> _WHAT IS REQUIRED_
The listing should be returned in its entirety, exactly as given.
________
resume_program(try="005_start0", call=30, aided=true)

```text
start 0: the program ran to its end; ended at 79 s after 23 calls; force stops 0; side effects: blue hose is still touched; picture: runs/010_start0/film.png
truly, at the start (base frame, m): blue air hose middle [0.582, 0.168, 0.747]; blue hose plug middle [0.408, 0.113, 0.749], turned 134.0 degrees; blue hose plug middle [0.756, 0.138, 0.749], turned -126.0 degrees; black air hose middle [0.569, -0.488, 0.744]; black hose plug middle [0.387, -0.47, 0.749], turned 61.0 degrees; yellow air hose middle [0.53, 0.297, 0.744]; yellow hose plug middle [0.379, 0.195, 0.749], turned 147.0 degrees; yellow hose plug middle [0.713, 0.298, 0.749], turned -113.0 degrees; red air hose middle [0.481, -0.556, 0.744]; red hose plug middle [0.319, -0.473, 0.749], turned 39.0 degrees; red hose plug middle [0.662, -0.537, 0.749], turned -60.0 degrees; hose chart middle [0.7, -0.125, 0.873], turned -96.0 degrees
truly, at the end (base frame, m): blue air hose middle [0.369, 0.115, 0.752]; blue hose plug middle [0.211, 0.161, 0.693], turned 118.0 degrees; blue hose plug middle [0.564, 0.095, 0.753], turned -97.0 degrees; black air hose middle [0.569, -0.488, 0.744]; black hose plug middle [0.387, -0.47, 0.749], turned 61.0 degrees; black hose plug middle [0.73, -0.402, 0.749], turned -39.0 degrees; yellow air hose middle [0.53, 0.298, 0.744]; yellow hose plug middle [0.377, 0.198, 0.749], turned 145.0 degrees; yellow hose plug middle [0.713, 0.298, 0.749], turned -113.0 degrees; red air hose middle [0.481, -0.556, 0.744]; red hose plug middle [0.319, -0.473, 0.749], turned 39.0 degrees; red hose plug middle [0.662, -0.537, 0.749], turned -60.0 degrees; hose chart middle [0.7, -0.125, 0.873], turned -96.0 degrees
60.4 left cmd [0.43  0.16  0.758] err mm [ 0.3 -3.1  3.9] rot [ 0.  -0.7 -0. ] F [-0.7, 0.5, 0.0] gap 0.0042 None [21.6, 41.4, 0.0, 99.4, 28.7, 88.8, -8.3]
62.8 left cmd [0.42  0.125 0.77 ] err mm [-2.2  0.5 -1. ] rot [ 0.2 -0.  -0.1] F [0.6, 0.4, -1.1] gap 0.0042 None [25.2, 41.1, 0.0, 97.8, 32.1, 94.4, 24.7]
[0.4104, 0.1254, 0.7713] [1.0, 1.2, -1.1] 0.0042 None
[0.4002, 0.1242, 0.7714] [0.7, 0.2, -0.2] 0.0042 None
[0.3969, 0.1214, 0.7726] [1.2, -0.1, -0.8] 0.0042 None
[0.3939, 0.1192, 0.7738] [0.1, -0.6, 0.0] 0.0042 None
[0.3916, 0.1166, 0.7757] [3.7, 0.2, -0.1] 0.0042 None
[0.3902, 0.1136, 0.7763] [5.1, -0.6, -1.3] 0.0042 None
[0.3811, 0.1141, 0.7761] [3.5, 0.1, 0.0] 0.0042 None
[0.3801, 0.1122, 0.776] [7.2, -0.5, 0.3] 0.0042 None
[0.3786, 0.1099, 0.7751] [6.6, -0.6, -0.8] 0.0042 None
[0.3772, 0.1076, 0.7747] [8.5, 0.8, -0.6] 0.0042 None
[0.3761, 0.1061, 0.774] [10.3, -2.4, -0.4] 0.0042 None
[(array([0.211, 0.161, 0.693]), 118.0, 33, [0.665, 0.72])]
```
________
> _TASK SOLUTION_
resume_program(try="005_start0", call=30, aided=true)

```text
start 0: the program ran to its end; ended at 79 s after 23 calls; force stops 0; side effects: blue hose is still touched; picture: runs/010_start0/film.png
truly, at the start (base frame, m): blue air hose middle [0.582, 0.168, 0.747]; blue hose plug middle [0.408, 0.113, 0.749], turned 134.0 degrees; blue hose plug middle [0.756, 0.138, 0.749], turned -126.0 degrees; black air hose middle [0.569, -0.488, 0.744]; black hose plug middle [0.387, -0.47, 0.749], turned 61.0 degrees; yellow air hose middle [0.53, 0.297, 0.744]; yellow hose plug middle [0.379, 0.195, 0.749], turned 147.0 degrees; yellow hose plug middle [0.713, 0.298, 0.749], turned -113.0 degrees; red air hose middle [0.481, -0.556, 0.744]; red hose plug middle [0.319, -0.473, 0.749], turned 39.0 degrees; red hose plug middle [0.662, -0.537, 0.749], turned -60.0 degrees; hose chart middle [0.7, -0.125, 0.873], turned -96.0 degrees
truly, at the end (base frame, m): blue air hose middle [0.369, 0.115, 0.752]; blue hose plug middle [0.211, 0.161, 0.693], turned 118.0 degrees; blue hose plug middle [0.564, 0.095, 0.753], turned -97.0 degrees; black air hose middle [0.569, -0.488, 0.744]; black hose plug middle [0.387, -0.47, 0.749], turned 61.0 degrees; black hose plug middle [0.73, -0.402, 0.749], turned -39.0 degrees; yellow air hose middle [0.53, 0.298, 0.744]; yellow hose plug middle [0.377, 0.198, 0.749], turned 145.0 degrees; yellow hose plug middle [0.713, 0.298, 0.749], turned -113.0 degrees; red air hose middle [0.481, -0.556, 0.744]; red hose plug middle [0.319, -0.473, 0.749], turned 39.0 degrees; red hose plug middle [0.662, -0.537, 0.749], turned -60.0 degrees; hose chart middle [0.7, -0.125, 0.873], turned -96.0 degrees
60.4 left cmd [0.43  0.16  0.758] err mm [ 0.3 -3.1  3.9] rot [ 0.  -0.7 -0. ] F [-0.7, 0.5, 0.0] gap 0.0042 None [21.6, 41.4, 0.0, 99.4, 28.7, 88.8, -8.3]
62.8 left cmd [0.42  0.125 0.77 ] err mm [-2.2  0.5 -1. ] rot [ 0.2 -0.  -0.1] F [0.6, 0.4, -1.1] gap 0.0042 None [25.2, 41.1, 0.0, 97.8, 32.1, 94.4, 24.7]
[0.4104, 0.1254, 0.7713] [1.0, 1.2, -1.1] 0.0042 None
[0.4002, 0.1242, 0.7714] [0.7, 0.2, -0.2] 0.0042 None
[0.3969, 0.1214, 0.7726] [1.2, -0.1, -0.8] 0.0042 None
[0.3939, 0.1192, 0.7738] [0.1, -0.6, 0.0] 0.0042 None
[0.3916, 0.1166, 0.7757] [3.7, 0.2, -0.1] 0.0042 None
[0.3902, 0.1136, 0.7763] [5.1, -0.6, -1.3] 0.0042 None
[0.3811, 0.1141, 0.7761] [3.5, 0.1, 0.0] 0.0042 None
[0.3801, 0.1122, 0.776] [7.2, -0.5, 0.3] 0.0042 None
[0.3786, 0.1099, 0.7751] [6.6, -0.6, -0.8] 0.0042 None
[0.3772, 0.1076, 0.7747] [8.5, 0.8, -0.6] 0.0042 None
[0.3761, 0.1061, 0.774] [10.3, -2.4, -0.4] 0.0042 None
[(array([0.211, 0.161, 0.693]), 118.0, 33, [0.665, 0.72])]
```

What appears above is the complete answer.